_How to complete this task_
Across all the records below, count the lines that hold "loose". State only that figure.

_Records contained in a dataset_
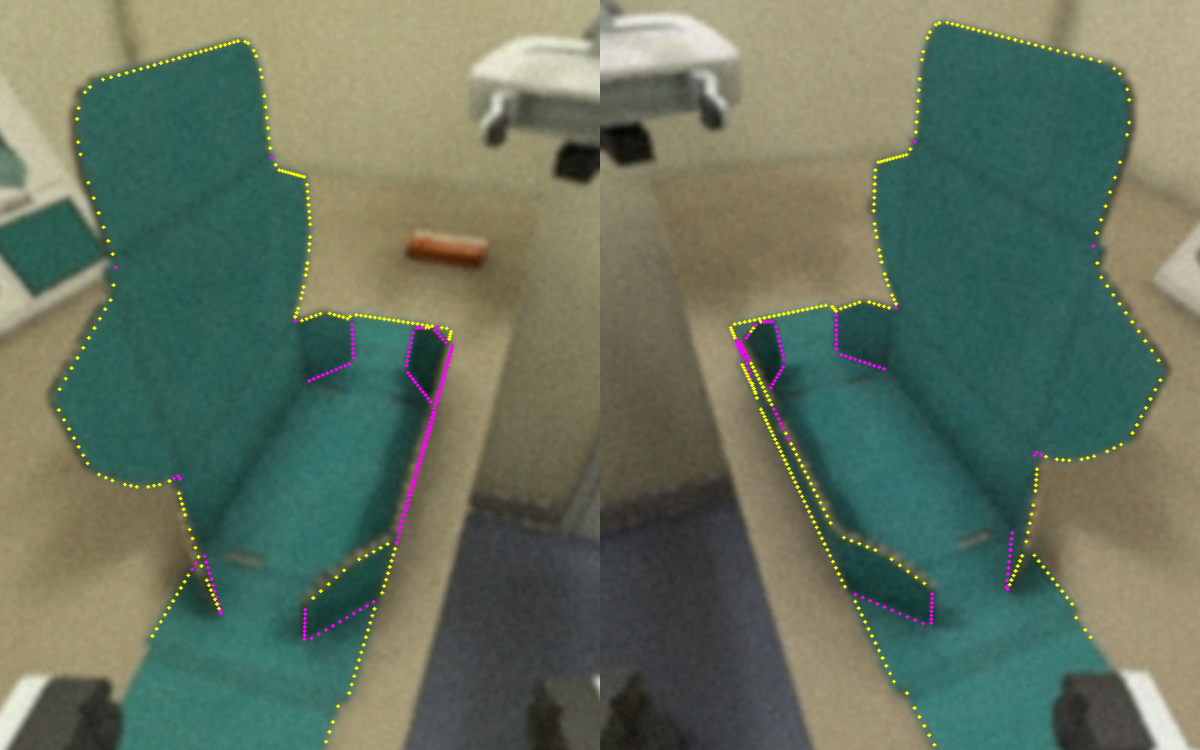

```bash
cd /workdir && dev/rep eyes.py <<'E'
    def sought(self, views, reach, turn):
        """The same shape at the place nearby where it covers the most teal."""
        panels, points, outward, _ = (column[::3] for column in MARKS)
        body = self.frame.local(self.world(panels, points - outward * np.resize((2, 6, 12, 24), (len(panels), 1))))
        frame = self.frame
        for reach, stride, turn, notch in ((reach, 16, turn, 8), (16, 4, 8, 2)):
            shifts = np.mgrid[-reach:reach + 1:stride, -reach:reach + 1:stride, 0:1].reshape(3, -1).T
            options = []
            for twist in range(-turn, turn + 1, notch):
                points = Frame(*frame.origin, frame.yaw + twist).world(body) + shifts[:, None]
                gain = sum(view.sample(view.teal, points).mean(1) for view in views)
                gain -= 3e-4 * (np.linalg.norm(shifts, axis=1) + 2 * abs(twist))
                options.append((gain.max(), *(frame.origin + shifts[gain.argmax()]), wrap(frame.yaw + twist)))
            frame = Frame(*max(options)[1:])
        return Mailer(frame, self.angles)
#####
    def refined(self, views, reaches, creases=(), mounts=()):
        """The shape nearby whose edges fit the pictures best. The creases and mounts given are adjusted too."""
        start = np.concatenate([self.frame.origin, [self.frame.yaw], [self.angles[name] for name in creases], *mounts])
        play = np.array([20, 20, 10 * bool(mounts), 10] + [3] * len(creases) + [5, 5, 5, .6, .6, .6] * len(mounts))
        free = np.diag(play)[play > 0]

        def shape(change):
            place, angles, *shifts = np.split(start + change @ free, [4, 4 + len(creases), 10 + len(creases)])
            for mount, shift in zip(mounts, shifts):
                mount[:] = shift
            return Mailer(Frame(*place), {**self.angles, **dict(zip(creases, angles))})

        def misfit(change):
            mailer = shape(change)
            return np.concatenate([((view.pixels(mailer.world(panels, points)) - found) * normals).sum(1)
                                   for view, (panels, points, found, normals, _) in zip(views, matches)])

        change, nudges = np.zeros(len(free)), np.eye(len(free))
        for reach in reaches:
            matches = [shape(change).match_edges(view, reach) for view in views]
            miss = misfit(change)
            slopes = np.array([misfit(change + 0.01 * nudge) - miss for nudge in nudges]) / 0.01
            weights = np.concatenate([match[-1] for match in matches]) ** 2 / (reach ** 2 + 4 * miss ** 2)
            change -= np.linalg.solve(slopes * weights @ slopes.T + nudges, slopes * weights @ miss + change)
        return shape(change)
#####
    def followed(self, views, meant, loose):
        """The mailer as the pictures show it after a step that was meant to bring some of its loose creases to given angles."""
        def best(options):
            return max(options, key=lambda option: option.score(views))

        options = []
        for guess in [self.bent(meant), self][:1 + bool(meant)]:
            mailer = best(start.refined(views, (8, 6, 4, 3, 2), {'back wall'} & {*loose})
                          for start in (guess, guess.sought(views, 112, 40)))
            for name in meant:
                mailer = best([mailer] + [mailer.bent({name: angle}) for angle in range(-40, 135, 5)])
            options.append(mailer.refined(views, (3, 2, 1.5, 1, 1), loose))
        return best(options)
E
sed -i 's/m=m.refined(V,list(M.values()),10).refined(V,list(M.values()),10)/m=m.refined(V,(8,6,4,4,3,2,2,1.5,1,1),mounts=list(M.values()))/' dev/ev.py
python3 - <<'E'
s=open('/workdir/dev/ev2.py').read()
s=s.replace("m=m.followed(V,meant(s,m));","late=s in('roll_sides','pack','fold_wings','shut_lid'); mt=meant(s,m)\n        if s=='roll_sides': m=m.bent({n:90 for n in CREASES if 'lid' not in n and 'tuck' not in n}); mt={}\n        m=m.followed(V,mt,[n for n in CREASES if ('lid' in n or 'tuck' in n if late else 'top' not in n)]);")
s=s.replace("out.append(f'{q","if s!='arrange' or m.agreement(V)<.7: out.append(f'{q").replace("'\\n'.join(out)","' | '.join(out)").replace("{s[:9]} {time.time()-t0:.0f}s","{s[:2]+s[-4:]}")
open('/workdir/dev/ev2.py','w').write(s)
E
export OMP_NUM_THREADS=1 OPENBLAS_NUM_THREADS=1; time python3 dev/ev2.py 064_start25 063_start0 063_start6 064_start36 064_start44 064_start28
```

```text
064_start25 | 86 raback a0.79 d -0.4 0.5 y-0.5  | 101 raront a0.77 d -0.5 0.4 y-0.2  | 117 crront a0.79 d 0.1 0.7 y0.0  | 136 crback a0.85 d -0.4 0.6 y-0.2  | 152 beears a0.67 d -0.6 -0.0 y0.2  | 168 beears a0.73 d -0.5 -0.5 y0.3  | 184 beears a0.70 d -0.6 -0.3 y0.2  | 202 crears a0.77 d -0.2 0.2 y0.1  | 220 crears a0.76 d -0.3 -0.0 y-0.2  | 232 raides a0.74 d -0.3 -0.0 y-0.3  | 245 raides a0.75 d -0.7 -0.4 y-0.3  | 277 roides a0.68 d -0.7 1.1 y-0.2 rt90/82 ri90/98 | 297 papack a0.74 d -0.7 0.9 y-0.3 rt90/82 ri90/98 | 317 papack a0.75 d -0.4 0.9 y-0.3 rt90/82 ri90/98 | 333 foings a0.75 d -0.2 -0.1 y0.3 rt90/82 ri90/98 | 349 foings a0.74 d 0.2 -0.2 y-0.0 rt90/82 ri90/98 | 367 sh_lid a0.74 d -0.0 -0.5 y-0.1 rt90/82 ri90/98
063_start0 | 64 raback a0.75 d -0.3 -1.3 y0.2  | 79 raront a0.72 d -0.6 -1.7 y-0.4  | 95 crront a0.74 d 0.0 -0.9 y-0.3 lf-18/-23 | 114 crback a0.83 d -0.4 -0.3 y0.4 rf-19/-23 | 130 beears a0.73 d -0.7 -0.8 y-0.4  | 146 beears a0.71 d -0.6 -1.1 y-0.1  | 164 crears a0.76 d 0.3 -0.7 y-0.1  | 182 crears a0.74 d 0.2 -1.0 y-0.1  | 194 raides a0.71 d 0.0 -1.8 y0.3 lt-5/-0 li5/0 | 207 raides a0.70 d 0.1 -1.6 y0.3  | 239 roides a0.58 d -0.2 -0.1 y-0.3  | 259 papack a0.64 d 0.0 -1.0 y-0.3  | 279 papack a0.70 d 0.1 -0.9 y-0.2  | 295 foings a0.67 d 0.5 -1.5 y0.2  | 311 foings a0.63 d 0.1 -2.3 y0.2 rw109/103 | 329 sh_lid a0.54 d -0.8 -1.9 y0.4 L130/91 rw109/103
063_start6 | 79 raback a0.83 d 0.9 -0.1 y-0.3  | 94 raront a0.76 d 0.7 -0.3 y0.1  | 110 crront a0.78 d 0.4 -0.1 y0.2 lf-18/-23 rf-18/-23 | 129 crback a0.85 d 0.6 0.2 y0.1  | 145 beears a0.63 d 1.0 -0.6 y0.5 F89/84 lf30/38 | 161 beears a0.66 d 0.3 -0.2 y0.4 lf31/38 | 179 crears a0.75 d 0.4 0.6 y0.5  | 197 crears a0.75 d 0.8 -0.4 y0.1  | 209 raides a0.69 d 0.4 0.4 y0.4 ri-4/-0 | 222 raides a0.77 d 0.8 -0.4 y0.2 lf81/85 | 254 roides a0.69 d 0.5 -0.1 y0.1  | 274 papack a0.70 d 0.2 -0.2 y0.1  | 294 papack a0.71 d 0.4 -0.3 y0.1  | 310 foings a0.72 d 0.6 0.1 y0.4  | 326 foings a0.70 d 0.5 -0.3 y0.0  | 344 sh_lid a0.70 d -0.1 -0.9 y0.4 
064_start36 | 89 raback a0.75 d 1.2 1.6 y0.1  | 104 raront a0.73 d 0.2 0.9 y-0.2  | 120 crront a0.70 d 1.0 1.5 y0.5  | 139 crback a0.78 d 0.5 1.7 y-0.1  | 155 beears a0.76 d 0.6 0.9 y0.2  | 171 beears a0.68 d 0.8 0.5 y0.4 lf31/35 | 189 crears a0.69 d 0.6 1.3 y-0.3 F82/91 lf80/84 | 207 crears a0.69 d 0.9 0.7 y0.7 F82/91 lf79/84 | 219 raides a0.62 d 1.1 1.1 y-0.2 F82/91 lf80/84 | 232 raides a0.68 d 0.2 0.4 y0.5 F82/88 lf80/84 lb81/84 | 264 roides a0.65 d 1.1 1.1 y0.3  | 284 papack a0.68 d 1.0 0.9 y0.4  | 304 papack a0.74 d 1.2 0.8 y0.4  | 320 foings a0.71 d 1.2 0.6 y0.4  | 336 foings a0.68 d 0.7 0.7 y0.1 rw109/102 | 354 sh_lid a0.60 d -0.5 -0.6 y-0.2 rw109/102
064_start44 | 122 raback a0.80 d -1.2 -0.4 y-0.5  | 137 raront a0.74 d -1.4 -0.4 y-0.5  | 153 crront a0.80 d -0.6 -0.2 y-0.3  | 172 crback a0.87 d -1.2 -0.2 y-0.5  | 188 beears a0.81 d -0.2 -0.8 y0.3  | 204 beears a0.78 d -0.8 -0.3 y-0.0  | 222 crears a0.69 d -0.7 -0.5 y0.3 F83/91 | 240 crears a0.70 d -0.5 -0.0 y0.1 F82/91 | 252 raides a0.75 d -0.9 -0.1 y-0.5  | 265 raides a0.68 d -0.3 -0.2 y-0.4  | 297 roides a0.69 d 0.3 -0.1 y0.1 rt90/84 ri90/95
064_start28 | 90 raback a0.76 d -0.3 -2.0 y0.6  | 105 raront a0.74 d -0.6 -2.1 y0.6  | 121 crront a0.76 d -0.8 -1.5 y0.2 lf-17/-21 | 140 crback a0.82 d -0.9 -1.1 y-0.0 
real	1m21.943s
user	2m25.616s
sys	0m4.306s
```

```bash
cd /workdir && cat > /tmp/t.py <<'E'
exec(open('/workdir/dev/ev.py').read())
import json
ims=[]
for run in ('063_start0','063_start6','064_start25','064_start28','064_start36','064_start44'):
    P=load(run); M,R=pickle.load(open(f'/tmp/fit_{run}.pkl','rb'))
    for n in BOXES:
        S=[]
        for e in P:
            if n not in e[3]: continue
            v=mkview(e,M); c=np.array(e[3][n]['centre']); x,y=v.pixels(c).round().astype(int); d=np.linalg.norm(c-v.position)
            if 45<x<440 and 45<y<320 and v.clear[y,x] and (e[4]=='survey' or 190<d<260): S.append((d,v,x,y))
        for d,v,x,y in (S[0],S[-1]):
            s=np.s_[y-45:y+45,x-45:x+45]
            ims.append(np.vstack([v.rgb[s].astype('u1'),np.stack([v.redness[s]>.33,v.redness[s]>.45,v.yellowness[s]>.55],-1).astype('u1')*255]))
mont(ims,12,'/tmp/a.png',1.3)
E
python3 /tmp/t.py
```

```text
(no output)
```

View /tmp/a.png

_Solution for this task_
4